Perseus Mining's new CEO Craig Jones brings operational expertise to execute the company's five-year growth plan, underpinned by a fortress balance sheet with $837M net cash funding development without debt. Near-term production growth comes from the on-schedule, on-budget Nyanzaga project (Q1 2027 ramp-up) and CMA Underground, while all three operating mines transition to higher-grade ore sources in coming quarters. Strong operating cash flow ($161M quarterly) enables continued shareholder returns alongside growth investment, with exploration upside from drilling programs showing promising reserve extension potential across the portfolio.

FAQs (AI Generated)

Why did Perseus choose not to pursue M&A outside Africa despite its strong balance sheet? +

Management believes Perseus's competitive advantage lies in African gold operations. "You have to stick to your knitting," Jones stated, noting acquisitions must leverage existing expertise to create value that others cannot.

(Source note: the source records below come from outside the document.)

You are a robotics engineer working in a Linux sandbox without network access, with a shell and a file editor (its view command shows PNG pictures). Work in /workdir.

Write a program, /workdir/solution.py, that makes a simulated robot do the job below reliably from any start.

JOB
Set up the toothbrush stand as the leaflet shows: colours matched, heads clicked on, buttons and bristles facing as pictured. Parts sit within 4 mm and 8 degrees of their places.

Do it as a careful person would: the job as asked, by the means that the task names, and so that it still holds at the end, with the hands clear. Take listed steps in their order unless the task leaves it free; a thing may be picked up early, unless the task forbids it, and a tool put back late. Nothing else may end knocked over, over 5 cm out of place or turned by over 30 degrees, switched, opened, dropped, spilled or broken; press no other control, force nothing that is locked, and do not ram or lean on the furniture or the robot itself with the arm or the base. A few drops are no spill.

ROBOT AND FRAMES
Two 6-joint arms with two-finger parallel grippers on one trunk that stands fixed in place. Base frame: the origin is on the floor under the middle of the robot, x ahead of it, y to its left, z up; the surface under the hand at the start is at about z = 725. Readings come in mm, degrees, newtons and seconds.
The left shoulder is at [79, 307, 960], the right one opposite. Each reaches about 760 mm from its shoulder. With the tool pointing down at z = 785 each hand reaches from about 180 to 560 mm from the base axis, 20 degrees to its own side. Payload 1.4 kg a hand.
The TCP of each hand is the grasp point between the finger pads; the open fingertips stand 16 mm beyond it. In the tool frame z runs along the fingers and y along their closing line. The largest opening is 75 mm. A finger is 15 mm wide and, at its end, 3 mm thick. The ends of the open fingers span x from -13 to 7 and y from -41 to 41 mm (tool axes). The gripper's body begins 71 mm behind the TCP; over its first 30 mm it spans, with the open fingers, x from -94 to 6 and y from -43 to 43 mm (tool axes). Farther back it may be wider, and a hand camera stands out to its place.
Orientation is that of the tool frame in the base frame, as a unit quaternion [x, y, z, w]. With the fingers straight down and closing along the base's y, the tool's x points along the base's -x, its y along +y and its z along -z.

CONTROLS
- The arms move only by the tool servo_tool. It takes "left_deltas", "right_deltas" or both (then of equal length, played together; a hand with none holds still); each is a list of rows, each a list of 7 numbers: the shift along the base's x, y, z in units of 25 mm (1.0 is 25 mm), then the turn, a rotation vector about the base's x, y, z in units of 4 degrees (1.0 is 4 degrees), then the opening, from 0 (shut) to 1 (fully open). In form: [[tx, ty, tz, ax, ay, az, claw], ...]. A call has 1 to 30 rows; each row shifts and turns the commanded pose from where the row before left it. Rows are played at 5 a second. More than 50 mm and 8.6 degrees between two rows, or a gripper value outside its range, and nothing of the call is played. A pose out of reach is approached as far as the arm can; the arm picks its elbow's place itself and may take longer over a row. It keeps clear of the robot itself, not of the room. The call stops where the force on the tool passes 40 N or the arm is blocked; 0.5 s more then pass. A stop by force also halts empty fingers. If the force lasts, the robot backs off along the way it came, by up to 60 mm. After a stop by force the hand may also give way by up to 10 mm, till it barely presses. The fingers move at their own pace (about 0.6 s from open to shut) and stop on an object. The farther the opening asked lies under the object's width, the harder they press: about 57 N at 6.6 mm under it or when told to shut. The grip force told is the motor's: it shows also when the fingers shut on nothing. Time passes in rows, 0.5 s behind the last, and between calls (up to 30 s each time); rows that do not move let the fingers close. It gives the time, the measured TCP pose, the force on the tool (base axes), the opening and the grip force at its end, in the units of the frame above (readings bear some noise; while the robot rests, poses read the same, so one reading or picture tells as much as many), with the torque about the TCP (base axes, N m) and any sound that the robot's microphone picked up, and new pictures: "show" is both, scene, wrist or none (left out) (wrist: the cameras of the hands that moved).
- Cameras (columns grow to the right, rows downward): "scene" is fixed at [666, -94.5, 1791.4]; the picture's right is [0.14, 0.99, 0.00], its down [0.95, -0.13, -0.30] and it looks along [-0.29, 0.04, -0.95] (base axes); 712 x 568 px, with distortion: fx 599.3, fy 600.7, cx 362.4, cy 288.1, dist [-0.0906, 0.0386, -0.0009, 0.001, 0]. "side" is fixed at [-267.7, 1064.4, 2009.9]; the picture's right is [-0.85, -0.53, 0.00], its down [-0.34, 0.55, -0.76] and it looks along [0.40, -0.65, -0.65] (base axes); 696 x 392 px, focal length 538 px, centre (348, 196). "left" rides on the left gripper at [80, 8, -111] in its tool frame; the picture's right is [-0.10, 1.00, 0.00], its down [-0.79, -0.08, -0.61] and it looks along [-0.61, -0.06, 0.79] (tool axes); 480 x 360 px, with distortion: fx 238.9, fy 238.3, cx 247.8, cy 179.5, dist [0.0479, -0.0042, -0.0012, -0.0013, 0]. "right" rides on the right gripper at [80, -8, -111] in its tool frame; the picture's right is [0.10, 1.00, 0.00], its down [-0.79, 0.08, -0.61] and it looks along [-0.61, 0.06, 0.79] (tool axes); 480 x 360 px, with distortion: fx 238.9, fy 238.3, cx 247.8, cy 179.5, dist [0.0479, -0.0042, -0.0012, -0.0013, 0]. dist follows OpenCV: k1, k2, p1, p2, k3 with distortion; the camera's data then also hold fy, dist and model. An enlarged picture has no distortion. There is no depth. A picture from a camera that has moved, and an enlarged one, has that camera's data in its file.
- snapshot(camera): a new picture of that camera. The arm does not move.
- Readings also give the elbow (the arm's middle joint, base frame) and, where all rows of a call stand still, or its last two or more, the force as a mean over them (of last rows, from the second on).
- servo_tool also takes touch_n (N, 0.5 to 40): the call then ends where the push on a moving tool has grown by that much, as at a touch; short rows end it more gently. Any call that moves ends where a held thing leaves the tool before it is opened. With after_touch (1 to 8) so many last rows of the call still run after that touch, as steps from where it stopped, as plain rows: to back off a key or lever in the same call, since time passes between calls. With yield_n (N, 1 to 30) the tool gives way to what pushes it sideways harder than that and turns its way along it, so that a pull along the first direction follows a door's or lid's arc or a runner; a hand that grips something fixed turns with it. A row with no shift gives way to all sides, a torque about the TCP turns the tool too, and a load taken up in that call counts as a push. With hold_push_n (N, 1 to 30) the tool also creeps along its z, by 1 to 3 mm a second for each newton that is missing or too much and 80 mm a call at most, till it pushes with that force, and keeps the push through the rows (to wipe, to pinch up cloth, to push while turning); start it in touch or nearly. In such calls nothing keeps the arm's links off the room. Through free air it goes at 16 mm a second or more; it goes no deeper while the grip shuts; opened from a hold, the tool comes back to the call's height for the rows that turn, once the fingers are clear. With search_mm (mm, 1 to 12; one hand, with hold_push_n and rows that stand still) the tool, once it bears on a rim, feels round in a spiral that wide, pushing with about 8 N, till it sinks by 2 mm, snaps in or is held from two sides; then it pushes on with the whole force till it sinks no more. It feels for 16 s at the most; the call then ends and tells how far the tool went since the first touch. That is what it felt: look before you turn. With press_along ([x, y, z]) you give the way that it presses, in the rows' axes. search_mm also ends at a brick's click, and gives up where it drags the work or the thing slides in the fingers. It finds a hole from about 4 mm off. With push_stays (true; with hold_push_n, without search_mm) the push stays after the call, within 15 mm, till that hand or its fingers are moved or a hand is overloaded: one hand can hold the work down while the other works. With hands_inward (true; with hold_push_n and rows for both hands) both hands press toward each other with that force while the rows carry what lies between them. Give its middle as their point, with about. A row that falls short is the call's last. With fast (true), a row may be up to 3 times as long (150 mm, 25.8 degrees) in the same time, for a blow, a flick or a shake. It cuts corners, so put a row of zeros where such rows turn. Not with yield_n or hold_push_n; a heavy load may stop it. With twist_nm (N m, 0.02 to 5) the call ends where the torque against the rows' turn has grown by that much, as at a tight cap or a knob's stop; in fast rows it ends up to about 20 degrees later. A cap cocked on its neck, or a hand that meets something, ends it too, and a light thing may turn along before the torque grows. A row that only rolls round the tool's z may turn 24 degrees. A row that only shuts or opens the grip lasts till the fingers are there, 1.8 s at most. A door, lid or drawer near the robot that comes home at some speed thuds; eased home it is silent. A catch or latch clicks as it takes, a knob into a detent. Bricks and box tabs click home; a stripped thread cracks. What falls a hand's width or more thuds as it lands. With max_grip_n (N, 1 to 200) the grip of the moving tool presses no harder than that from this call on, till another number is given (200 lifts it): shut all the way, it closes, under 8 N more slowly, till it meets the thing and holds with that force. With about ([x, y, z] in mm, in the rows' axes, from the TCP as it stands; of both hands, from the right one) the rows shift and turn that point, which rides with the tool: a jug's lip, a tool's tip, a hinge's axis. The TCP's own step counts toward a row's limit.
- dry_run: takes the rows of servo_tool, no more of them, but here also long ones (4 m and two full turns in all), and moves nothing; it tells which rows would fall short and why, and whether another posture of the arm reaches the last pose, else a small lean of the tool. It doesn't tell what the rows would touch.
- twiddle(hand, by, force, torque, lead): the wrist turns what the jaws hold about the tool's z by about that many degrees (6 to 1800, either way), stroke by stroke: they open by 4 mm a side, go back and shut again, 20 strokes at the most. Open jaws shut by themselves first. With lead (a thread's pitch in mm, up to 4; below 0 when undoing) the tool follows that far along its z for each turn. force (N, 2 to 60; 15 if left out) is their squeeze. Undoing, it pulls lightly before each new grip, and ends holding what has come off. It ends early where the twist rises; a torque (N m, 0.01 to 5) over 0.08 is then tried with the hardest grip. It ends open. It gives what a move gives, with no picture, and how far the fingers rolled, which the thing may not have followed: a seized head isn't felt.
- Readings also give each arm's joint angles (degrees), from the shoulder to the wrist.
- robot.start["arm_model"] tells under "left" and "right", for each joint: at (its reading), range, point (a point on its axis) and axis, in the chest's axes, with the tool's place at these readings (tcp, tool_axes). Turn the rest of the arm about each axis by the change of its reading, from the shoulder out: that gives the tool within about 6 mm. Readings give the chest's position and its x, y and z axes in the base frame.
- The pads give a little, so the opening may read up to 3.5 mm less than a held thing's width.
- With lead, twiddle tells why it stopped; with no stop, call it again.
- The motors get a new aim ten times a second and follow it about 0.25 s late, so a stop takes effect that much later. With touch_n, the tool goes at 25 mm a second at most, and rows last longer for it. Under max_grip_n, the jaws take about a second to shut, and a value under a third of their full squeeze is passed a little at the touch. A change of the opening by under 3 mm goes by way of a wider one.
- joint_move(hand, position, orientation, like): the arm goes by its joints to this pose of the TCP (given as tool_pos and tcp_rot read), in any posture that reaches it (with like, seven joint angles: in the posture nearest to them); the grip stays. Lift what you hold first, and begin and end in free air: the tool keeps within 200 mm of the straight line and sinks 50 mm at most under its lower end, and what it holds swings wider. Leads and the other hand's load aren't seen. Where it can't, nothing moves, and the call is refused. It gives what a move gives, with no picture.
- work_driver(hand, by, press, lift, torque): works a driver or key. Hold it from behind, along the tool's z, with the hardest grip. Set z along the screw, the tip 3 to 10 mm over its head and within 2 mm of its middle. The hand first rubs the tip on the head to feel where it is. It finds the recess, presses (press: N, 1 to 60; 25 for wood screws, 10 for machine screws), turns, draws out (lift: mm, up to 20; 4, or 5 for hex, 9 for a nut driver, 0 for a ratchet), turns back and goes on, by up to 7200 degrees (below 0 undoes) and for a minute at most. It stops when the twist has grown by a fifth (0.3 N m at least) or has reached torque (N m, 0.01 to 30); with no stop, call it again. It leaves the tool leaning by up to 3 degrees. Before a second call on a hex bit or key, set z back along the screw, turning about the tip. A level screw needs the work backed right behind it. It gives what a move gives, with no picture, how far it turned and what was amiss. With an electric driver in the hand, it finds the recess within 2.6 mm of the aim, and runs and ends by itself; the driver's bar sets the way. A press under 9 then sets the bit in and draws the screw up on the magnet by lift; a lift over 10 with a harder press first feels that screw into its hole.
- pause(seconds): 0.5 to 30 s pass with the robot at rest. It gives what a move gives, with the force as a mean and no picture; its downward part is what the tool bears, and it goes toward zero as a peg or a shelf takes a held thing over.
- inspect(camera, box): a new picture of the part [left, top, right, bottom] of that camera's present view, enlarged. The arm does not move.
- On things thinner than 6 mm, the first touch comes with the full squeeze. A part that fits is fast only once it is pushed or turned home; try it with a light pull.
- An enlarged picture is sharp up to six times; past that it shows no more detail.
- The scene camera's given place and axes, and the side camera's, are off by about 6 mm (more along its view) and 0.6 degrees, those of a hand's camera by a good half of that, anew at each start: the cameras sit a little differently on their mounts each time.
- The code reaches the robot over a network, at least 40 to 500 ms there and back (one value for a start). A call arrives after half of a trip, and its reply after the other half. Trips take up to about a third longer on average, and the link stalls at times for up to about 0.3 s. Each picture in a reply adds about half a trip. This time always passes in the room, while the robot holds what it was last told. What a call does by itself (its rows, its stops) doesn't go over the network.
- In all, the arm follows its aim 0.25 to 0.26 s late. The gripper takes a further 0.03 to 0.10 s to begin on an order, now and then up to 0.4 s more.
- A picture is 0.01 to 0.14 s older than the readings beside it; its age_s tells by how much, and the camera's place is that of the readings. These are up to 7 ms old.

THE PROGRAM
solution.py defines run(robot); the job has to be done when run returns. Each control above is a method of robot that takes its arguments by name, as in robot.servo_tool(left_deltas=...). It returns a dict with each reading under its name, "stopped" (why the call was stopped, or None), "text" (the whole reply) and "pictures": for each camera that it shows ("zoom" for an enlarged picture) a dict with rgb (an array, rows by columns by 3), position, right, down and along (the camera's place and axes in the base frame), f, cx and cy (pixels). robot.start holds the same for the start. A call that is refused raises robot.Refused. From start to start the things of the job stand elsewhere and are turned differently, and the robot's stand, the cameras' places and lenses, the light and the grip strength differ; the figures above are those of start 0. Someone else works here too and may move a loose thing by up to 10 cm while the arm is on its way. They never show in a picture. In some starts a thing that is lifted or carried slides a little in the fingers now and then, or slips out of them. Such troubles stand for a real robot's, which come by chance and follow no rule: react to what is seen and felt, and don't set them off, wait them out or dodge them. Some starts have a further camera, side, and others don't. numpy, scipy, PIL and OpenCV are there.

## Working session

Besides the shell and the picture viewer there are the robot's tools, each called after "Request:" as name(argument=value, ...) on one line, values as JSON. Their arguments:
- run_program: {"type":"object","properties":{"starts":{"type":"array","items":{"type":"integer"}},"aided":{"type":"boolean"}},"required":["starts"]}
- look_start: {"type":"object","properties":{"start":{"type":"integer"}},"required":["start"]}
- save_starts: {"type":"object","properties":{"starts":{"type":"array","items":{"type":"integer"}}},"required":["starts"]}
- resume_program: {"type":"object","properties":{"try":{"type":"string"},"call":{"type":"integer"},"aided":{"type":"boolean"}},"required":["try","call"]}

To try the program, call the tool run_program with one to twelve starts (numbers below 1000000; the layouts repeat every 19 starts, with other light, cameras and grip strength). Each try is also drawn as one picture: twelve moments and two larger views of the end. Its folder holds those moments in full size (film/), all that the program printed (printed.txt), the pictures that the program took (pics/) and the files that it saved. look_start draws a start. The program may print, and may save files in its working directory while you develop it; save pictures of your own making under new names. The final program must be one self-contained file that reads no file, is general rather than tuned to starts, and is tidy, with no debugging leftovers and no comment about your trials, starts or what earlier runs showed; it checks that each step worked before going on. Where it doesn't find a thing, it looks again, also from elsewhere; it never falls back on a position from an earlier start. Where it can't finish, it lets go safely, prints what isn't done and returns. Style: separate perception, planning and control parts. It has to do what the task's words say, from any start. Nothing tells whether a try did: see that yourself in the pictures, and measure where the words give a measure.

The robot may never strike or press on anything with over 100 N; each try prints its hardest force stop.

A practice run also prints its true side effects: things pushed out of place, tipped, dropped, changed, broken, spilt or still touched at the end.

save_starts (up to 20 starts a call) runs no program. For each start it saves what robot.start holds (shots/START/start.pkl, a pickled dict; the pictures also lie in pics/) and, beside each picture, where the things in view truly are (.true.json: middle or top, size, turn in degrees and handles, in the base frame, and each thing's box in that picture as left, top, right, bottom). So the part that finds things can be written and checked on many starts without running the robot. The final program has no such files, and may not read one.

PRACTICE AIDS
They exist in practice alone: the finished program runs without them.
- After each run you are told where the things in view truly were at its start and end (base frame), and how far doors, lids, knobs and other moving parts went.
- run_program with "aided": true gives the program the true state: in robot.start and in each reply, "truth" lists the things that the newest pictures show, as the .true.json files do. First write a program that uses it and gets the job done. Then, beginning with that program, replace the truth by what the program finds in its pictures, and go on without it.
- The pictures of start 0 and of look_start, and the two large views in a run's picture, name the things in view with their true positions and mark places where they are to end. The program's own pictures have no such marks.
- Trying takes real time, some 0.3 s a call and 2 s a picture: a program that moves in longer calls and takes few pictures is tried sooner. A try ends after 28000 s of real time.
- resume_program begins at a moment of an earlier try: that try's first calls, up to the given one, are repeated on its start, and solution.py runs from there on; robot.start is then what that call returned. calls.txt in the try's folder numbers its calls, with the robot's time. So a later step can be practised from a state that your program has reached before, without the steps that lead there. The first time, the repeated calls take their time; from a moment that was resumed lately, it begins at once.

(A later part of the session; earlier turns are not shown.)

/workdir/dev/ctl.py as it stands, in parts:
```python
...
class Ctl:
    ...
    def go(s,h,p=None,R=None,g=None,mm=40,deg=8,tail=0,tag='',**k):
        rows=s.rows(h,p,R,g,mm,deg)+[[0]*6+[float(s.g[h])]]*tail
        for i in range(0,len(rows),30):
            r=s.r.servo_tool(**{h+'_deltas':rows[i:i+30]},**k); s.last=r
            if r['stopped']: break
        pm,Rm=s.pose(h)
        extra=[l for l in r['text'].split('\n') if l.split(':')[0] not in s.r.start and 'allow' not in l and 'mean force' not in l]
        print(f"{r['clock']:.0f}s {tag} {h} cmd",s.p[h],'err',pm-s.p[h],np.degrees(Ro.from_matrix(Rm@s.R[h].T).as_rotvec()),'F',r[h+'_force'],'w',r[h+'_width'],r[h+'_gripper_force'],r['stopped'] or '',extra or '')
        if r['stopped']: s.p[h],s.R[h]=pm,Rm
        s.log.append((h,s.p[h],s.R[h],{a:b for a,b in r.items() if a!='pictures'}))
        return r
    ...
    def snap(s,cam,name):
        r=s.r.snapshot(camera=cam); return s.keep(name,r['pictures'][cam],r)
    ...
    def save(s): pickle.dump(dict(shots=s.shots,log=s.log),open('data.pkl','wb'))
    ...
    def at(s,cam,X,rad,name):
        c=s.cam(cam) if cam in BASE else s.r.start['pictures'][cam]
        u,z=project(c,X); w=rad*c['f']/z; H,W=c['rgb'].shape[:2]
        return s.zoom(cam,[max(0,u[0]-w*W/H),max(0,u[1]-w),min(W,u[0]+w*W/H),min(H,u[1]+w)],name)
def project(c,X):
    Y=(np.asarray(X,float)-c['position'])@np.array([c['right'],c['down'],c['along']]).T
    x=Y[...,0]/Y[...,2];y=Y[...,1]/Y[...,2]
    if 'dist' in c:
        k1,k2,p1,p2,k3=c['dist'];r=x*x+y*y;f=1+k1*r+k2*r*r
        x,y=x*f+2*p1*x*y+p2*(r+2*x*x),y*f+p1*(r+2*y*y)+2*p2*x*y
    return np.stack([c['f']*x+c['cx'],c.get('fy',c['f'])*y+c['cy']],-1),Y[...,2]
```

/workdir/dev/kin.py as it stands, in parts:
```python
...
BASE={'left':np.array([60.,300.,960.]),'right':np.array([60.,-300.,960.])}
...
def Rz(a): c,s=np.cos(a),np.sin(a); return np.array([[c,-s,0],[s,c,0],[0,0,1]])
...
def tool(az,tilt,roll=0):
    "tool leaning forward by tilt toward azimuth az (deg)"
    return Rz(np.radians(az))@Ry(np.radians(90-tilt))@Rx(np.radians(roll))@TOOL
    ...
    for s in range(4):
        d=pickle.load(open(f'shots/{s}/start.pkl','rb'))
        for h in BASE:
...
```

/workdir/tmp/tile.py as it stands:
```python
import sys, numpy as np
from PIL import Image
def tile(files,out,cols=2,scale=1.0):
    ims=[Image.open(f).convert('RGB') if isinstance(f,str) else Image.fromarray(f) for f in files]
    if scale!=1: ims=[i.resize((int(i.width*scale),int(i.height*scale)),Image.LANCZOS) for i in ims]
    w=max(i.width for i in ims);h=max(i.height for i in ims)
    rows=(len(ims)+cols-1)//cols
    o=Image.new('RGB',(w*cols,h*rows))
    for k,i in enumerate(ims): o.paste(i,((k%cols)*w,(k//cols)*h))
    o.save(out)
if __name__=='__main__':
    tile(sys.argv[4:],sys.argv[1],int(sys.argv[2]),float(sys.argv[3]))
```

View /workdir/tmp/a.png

How will CMA Underground impact Yaouré's production profile? +

Underground development provides access to higher-grade ore to offset declining open-pit grades. Strong rock quality and cycle times position the project to potentially recover its 3-month schedule delay through efficiency gains.

What drives Perseus's hedging strategy with gold above $4,000/oz? +

Management maintains "prudent" downside protection while increasing upside exposure through zero-cost collars and put options as committed hedges roll off. "Gold's not always going to be at $4,100 an ounce," Jones explained.

Can Perseus fund its growth program and shareholder returns without debt? +

Yes. The company's $837M cash position matches the $800M+ five-year capital program, funded by strong operating cash flow ($161M quarterly), enabling simultaneous development and the $100M buyback program.

What exploration upside exists across Perseus's portfolio? +

All sites have active programs focused on extending mine lives within existing infrastructure. Nyanzaga drilling shows promising results with a potential reserve update in 2025, while satellite deposits near operations offer organic growth opportunities.